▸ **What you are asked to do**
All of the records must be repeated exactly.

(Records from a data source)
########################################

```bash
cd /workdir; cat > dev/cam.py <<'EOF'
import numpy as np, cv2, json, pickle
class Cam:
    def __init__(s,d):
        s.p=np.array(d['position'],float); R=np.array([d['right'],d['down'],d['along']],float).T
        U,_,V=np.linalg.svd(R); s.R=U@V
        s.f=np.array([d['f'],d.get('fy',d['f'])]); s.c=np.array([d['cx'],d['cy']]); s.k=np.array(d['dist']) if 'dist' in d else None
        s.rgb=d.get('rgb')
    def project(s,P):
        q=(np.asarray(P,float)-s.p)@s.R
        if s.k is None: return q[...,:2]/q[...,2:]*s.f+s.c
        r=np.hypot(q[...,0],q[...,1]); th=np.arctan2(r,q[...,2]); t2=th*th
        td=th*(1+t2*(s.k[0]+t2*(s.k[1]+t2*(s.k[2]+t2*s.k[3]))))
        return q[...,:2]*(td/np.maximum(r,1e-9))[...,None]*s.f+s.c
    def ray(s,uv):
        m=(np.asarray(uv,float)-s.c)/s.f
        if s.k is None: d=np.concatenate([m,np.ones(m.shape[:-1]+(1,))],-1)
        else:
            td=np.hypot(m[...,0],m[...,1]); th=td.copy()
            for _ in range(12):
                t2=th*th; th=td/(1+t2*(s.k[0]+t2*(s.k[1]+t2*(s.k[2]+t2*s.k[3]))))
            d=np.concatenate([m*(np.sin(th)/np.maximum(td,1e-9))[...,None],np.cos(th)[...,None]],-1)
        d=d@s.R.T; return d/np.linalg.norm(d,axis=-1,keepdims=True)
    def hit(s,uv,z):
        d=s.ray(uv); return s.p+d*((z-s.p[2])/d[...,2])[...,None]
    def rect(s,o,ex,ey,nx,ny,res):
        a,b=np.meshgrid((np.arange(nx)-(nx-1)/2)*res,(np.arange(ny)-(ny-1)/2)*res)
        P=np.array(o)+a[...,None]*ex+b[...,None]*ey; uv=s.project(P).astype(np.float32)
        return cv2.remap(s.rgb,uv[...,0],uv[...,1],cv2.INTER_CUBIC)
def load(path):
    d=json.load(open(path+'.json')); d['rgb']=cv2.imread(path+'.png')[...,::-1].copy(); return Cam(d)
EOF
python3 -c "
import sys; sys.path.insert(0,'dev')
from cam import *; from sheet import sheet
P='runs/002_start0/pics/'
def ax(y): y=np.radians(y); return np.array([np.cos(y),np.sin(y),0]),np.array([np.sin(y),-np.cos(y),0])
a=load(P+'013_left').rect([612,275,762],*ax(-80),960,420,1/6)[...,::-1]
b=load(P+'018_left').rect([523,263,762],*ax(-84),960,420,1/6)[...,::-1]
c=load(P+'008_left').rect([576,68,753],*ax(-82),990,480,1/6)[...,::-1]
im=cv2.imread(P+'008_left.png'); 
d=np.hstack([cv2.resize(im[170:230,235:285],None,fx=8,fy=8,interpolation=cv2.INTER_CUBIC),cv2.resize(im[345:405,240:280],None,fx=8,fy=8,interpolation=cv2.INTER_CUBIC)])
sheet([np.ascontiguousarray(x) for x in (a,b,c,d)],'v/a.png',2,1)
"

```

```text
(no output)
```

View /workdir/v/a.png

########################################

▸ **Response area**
```bash
cd /workdir; cat > dev/cam.py <<'EOF'
import numpy as np, cv2, json, pickle
class Cam:
    def __init__(s,d):
        s.p=np.array(d['position'],float); R=np.array([d['right'],d['down'],d['along']],float).T
        U,_,V=np.linalg.svd(R); s.R=U@V
        s.f=np.array([d['f'],d.get('fy',d['f'])]); s.c=np.array([d['cx'],d['cy']]); s.k=np.array(d['dist']) if 'dist' in d else None
        s.rgb=d.get('rgb')
    def project(s,P):
        q=(np.asarray(P,float)-s.p)@s.R
        if s.k is None: return q[...,:2]/q[...,2:]*s.f+s.c
        r=np.hypot(q[...,0],q[...,1]); th=np.arctan2(r,q[...,2]); t2=th*th
        td=th*(1+t2*(s.k[0]+t2*(s.k[1]+t2*(s.k[2]+t2*s.k[3]))))
        return q[...,:2]*(td/np.maximum(r,1e-9))[...,None]*s.f+s.c
    def ray(s,uv):
        m=(np.asarray(uv,float)-s.c)/s.f
        if s.k is None: d=np.concatenate([m,np.ones(m.shape[:-1]+(1,))],-1)
        else:
            td=np.hypot(m[...,0],m[...,1]); th=td.copy()
            for _ in range(12):
                t2=th*th; th=td/(1+t2*(s.k[0]+t2*(s.k[1]+t2*(s.k[2]+t2*s.k[3]))))
            d=np.concatenate([m*(np.sin(th)/np.maximum(td,1e-9))[...,None],np.cos(th)[...,None]],-1)
        d=d@s.R.T; return d/np.linalg.norm(d,axis=-1,keepdims=True)
    def hit(s,uv,z):
        d=s.ray(uv); return s.p+d*((z-s.p[2])/d[...,2])[...,None]
    def rect(s,o,ex,ey,nx,ny,res):
        a,b=np.meshgrid((np.arange(nx)-(nx-1)/2)*res,(np.arange(ny)-(ny-1)/2)*res)
        P=np.array(o)+a[...,None]*ex+b[...,None]*ey; uv=s.project(P).astype(np.float32)
        return cv2.remap(s.rgb,uv[...,0],uv[...,1],cv2.INTER_CUBIC)
def load(path):
    d=json.load(open(path+'.json')); d['rgb']=cv2.imread(path+'.png')[...,::-1].copy(); return Cam(d)
EOF
python3 -c "
import sys; sys.path.insert(0,'dev')
from cam import *; from sheet import sheet
P='runs/002_start0/pics/'
def ax(y): y=np.radians(y); return np.array([np.cos(y),np.sin(y),0]),np.array([np.sin(y),-np.cos(y),0])
a=load(P+'013_left').rect([612,275,762],*ax(-80),960,420,1/6)[...,::-1]
b=load(P+'018_left').rect([523,263,762],*ax(-84),960,420,1/6)[...,::-1]
c=load(P+'008_left').rect([576,68,753],*ax(-82),990,480,1/6)[...,::-1]
im=cv2.imread(P+'008_left.png'); 
d=np.hstack([cv2.resize(im[170:230,235:285],None,fx=8,fy=8,interpolation=cv2.INTER_CUBIC),cv2.resize(im[345:405,240:280],None,fx=8,fy=8,interpolation=cv2.INTER_CUBIC)])
sheet([np.ascontiguousarray(x) for x in (a,b,c,d)],'v/a.png',2,1)
"

```

```text
(no output)
```

View /workdir/v/a.png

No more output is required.